I mean the data IS sanitized, but not to the level that would have required certain human things to not happen.

Part of what's led to its improvement over the years is better going through the data and removing bad things or properly labeling them.

That left turn that was cut to short makes it into the first set of training as a cursory look at it seemed okay, and then they see that cars are cutting turns to short. So they go through the data again and try to find examples of it and then label them properly so it doesn't think it's okay.

But that's not a simple process, and then trying to only have certain good behaviors gets really hard because they're actually very uncommon in normal driving because the bad behavior is socially acceptable.

[–] [email protected] 4 points 17 hours ago (1 children)

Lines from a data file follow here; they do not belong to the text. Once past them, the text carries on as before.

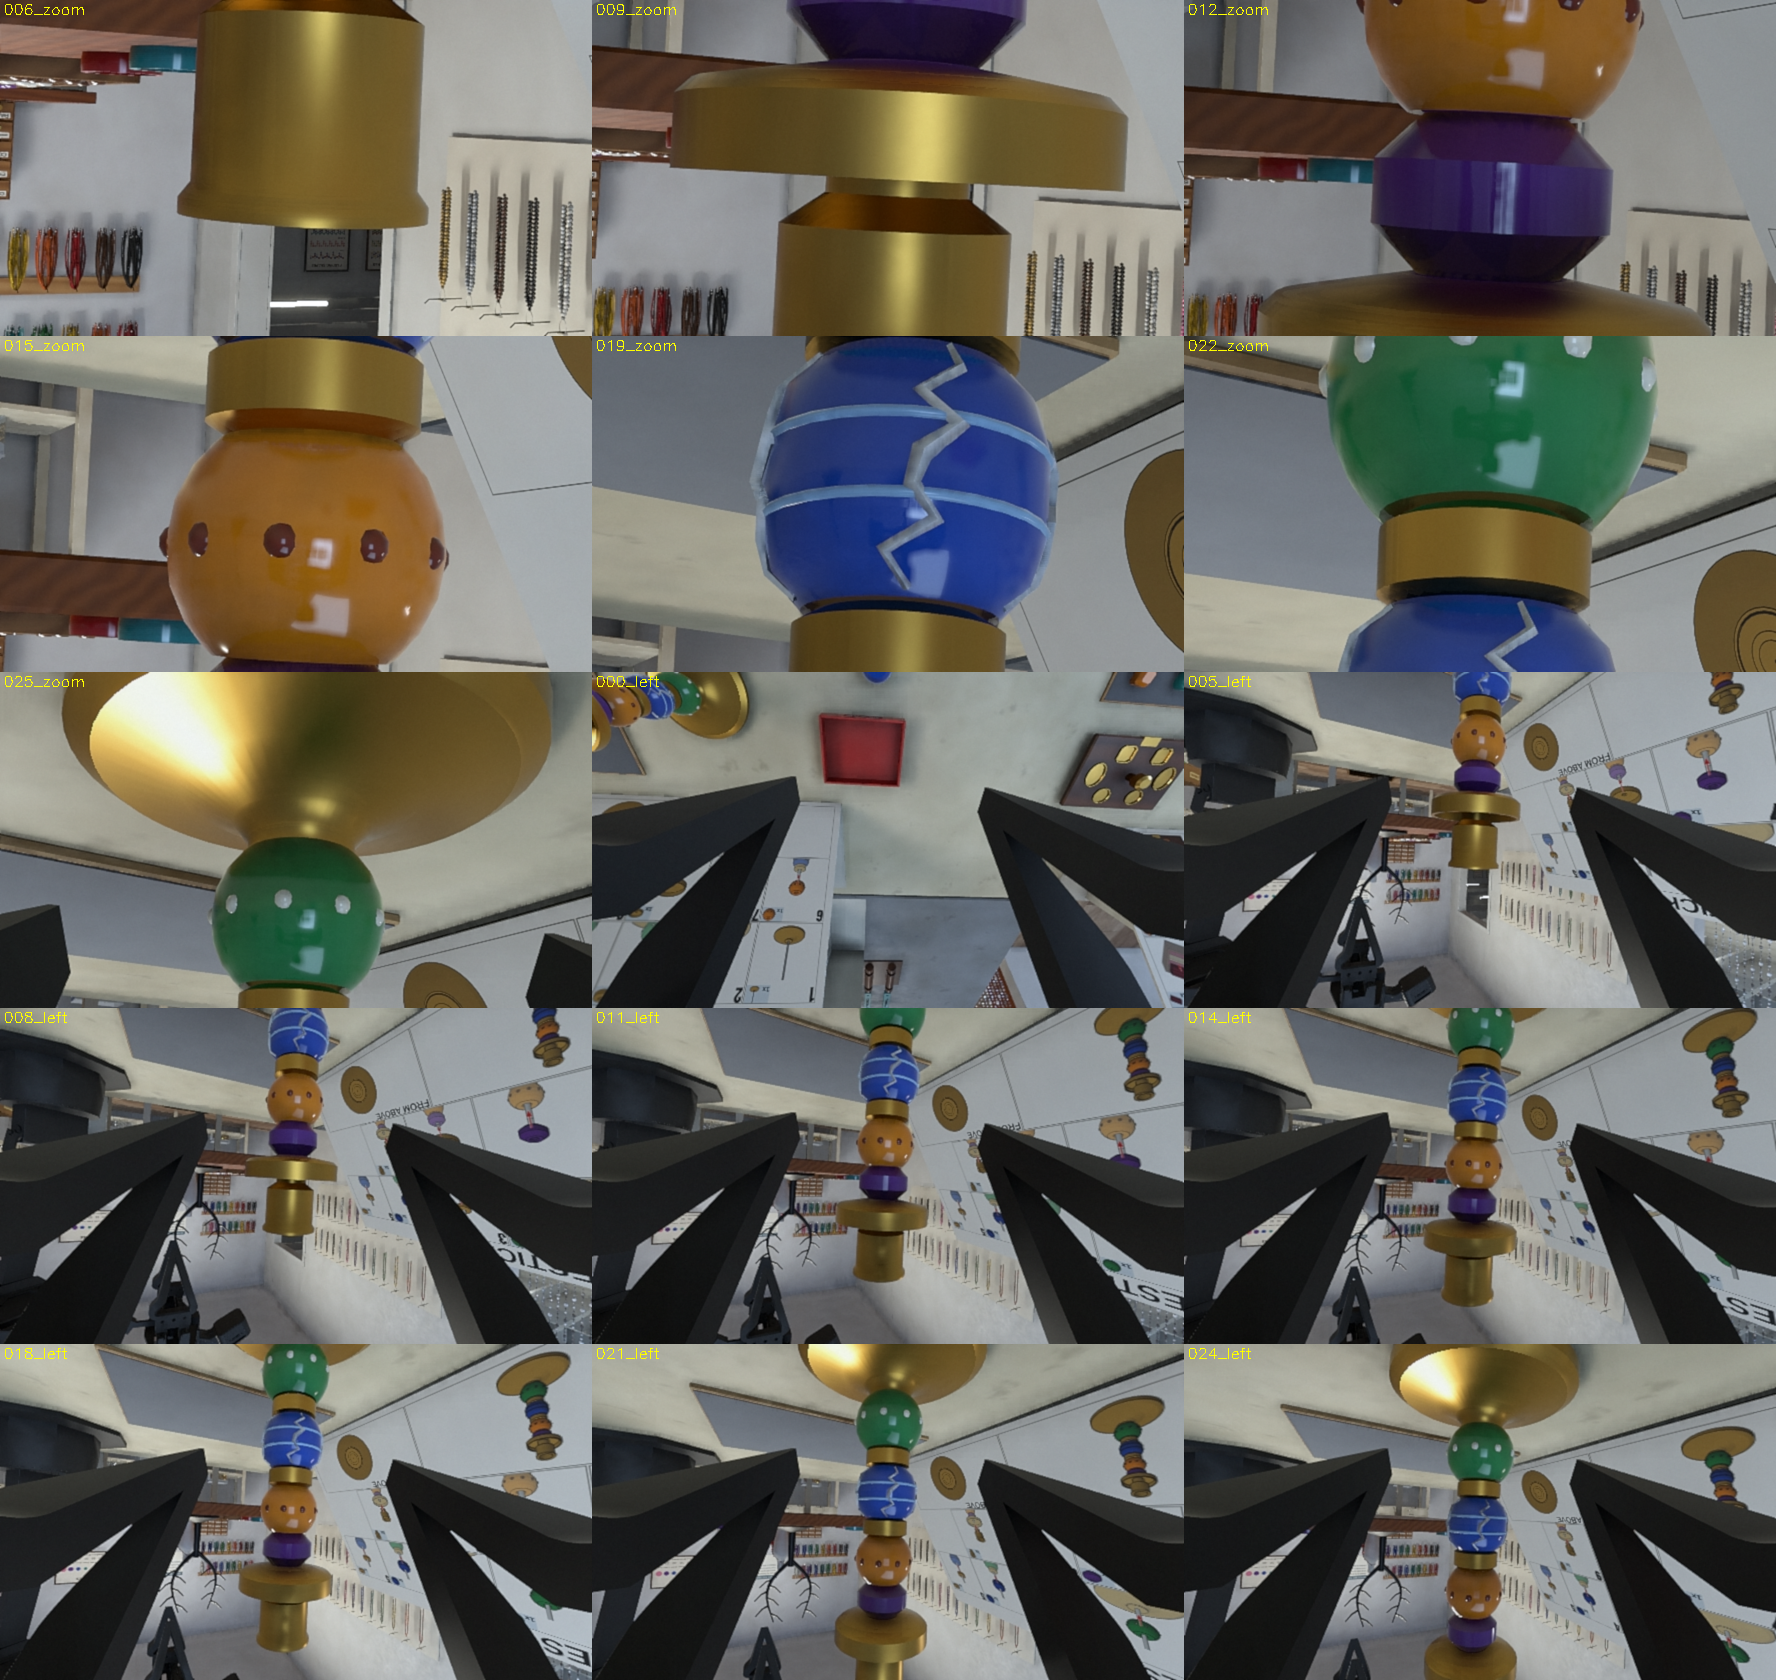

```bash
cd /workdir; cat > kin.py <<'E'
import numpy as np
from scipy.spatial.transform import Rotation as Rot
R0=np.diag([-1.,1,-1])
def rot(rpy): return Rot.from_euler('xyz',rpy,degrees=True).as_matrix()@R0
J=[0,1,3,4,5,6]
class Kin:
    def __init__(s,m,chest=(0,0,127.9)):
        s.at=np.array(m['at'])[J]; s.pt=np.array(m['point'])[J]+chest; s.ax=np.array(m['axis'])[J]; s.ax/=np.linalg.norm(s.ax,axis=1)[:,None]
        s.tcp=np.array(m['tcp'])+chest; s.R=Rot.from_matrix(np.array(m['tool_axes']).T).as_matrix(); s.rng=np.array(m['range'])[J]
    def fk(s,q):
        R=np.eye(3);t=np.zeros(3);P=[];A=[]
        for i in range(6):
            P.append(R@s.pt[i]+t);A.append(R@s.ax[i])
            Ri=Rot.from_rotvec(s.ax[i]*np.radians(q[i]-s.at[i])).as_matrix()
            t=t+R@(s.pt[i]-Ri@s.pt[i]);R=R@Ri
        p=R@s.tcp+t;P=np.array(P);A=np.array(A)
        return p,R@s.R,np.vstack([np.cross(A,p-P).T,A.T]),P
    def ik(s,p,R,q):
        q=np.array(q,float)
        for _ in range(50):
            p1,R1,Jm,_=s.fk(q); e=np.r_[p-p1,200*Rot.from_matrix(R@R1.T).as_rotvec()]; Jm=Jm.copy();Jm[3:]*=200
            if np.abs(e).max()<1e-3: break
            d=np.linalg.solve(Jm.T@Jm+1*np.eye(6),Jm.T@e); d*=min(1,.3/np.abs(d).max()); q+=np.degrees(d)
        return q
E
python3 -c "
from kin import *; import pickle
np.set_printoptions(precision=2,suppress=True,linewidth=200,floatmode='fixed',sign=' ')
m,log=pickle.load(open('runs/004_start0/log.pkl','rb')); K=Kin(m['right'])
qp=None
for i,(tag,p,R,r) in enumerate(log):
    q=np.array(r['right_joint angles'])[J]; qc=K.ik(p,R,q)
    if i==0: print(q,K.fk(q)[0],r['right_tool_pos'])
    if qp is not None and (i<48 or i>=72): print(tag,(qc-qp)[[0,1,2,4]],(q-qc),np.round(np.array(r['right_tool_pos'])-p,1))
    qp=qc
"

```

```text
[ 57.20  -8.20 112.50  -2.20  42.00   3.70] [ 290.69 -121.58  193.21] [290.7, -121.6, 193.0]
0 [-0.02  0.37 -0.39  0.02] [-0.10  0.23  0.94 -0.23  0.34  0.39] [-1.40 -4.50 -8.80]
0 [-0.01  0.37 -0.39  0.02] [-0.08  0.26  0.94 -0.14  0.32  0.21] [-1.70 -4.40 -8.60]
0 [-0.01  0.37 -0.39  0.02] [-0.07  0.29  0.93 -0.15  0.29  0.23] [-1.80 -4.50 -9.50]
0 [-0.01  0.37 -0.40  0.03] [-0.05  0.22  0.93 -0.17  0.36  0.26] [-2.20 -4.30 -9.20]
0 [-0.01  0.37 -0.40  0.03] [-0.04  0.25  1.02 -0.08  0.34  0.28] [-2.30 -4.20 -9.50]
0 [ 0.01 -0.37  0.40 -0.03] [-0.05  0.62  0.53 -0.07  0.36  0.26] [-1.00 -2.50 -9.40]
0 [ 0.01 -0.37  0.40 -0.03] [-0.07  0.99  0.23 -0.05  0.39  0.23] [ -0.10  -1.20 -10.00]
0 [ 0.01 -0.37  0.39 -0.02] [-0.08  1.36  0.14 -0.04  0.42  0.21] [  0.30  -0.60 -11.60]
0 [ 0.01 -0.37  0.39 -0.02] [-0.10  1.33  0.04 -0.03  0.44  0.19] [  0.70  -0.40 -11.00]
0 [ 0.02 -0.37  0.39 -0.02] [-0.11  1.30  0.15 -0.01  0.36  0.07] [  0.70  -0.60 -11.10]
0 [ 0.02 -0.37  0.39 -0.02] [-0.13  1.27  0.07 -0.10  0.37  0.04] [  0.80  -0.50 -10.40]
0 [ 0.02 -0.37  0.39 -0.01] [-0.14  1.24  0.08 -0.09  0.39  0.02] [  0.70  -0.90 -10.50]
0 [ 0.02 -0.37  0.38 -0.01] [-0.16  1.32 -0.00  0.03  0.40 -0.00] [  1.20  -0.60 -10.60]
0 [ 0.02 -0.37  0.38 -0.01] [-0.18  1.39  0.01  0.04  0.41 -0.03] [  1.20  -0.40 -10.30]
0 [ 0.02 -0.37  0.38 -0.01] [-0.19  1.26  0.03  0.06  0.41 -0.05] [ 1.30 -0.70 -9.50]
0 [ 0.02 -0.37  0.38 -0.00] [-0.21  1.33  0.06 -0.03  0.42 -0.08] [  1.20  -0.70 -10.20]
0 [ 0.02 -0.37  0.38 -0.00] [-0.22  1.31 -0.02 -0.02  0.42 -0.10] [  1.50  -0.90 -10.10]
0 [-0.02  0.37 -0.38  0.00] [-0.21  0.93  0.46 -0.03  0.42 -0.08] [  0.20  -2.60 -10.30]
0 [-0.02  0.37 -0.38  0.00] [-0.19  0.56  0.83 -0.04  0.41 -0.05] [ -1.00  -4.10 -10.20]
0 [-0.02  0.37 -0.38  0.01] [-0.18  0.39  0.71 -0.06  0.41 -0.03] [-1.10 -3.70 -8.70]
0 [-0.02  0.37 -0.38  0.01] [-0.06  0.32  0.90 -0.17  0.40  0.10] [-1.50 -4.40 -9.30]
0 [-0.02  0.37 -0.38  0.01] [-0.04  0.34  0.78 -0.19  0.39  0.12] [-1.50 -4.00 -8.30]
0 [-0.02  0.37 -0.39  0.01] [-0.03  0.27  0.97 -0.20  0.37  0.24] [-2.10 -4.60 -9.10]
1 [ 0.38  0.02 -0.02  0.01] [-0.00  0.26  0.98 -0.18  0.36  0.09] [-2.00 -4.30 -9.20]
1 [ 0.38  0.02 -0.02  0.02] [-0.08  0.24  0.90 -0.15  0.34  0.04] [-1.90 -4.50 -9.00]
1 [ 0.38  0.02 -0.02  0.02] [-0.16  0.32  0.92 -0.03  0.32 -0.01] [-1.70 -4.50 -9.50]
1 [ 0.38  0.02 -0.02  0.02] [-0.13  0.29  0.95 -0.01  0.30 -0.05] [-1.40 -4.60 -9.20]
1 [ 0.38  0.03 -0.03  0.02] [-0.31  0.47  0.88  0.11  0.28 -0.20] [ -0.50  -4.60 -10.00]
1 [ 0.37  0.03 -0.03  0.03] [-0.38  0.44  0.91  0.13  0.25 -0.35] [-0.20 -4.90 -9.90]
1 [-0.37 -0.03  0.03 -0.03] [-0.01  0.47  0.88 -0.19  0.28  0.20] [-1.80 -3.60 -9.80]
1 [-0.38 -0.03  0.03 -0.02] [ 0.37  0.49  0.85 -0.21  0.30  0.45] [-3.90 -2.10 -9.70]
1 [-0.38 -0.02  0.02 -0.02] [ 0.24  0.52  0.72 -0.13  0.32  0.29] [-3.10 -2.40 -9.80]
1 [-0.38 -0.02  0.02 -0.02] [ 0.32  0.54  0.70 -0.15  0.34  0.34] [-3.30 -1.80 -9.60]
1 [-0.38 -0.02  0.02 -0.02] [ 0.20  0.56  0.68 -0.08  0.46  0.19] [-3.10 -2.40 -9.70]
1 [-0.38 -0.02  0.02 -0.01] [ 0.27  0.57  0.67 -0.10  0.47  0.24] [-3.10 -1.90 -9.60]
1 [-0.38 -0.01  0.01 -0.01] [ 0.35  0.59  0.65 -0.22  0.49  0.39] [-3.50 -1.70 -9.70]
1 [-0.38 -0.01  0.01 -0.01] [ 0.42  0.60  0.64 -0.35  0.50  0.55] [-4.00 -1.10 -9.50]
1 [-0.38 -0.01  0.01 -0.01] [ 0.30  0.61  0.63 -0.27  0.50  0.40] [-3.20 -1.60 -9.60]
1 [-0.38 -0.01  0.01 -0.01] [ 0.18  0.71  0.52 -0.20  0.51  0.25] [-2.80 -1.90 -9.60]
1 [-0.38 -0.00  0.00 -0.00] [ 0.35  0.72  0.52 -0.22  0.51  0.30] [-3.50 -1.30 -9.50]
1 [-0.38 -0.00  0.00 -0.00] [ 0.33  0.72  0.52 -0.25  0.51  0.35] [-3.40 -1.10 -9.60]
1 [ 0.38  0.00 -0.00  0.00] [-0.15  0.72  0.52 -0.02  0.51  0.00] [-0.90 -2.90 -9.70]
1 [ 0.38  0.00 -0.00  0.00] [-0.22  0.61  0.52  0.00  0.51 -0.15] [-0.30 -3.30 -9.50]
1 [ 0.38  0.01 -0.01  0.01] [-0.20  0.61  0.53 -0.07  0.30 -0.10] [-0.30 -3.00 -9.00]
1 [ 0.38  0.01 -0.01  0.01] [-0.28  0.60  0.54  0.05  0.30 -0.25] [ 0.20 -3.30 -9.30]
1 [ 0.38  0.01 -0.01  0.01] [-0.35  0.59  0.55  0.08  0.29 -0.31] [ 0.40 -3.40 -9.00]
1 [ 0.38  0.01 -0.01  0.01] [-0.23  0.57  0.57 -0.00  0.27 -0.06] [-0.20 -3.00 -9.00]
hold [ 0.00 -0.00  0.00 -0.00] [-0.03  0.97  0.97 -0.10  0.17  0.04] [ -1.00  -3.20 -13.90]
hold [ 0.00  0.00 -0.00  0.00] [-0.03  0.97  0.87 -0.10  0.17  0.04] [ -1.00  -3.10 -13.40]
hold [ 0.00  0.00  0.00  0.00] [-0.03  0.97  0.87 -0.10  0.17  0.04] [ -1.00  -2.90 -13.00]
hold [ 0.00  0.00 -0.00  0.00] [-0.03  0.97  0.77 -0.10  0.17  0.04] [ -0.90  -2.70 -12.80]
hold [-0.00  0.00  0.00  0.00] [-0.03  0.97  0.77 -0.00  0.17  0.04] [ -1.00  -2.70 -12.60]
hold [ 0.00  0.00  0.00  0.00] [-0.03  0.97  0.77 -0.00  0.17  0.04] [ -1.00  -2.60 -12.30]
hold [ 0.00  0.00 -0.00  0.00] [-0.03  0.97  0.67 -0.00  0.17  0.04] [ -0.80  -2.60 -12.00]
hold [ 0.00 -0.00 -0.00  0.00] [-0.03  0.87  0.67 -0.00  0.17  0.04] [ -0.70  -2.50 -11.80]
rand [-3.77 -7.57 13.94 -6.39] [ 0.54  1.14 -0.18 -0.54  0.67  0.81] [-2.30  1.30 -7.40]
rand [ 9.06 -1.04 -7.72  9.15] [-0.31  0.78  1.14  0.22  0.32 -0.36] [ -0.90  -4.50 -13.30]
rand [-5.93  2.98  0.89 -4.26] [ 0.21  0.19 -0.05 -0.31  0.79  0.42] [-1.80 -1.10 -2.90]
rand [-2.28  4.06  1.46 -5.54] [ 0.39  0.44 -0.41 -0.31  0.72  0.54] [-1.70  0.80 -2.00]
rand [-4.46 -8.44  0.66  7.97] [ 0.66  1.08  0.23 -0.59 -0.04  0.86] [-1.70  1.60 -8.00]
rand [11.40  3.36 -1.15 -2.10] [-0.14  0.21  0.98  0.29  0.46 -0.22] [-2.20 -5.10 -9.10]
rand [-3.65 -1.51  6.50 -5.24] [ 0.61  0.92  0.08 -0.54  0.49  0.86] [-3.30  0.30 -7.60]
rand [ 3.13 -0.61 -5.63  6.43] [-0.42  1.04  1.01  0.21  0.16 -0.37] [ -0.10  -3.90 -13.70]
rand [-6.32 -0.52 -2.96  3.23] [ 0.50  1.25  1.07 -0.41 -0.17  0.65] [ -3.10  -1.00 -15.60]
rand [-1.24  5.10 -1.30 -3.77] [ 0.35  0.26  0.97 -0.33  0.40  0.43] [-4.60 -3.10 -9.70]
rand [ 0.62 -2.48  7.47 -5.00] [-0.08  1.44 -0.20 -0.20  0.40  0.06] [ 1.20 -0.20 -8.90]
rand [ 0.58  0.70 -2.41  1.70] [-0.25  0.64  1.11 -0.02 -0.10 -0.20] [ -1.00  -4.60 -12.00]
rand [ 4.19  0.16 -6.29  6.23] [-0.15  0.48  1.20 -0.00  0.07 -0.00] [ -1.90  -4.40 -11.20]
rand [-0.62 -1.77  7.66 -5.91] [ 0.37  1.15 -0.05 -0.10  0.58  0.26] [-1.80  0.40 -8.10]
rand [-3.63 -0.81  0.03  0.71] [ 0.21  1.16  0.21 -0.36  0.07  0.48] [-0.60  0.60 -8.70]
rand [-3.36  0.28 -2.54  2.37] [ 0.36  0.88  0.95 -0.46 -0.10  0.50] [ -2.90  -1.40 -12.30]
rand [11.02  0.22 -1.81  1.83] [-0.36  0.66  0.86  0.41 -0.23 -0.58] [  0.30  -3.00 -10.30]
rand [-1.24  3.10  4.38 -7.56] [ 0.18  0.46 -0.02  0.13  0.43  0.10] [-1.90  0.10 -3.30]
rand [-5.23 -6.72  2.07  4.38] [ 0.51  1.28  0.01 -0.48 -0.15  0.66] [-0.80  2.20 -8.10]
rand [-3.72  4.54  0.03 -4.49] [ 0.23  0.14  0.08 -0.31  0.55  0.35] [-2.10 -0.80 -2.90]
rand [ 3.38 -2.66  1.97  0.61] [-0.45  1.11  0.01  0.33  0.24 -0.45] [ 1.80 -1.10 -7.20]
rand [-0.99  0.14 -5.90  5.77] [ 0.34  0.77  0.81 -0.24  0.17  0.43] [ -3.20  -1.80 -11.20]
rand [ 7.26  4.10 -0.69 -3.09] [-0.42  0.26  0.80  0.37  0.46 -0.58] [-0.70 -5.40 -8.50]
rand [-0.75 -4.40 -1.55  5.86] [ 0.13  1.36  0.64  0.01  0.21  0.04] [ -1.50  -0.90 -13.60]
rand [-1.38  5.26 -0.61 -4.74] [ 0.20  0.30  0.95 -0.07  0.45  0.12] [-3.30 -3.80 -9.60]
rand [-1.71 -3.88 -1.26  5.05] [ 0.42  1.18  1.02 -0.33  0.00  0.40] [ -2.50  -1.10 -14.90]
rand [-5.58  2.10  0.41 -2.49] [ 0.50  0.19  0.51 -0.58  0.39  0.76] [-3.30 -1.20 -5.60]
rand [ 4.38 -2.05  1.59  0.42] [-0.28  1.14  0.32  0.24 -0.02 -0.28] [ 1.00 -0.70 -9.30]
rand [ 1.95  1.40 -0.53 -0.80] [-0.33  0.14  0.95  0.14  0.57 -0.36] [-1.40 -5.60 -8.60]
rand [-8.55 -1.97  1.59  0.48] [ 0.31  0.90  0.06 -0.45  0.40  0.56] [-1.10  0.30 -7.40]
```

The thing is that you have to break the law to be an effective and even safe driver. Going way under the limit or refusing to go into the opposite lane for a moment means that you cause traffic congestion and piss people off. Waymos definitely break laws at times, I've seen it personally. And other times waymos get too "safe" and end up locked in place for 30 min at a time. The real world is a chaotic place and there's always been a discrepancy between what the laws are and how people actually drive. Lidar helps see things humans cant, but the main problem is the intelligence required, which may improve over time

[–] [email protected] 1 points 16 hours ago* (last edited 16 hours ago)

The biggest problem is if you’re training in the extremes.

And they did.

The stopping for 30 minutes has more to do with “I don’t know”, which is something Tesla could do more of, imo. (And certainly not in the way they just set you up for a crash and hand it over after it’s too late.)

[–] [email protected] 5 points 18 hours ago (1 children)

You can establish rules in top of the neural net output. No acceleration higher than 0.3g. No speed higher than the limit + 5 (if you know what the limit is, which teslas struggle with to this day). No running of red lights.

[–] [email protected] 1 points 13 hours ago

You can, yes.

They didn’t seem to, but they can.

[–] [email protected] 3 points 18 hours ago

The worst Telsa driver I know. Hum. That’s a tough competition.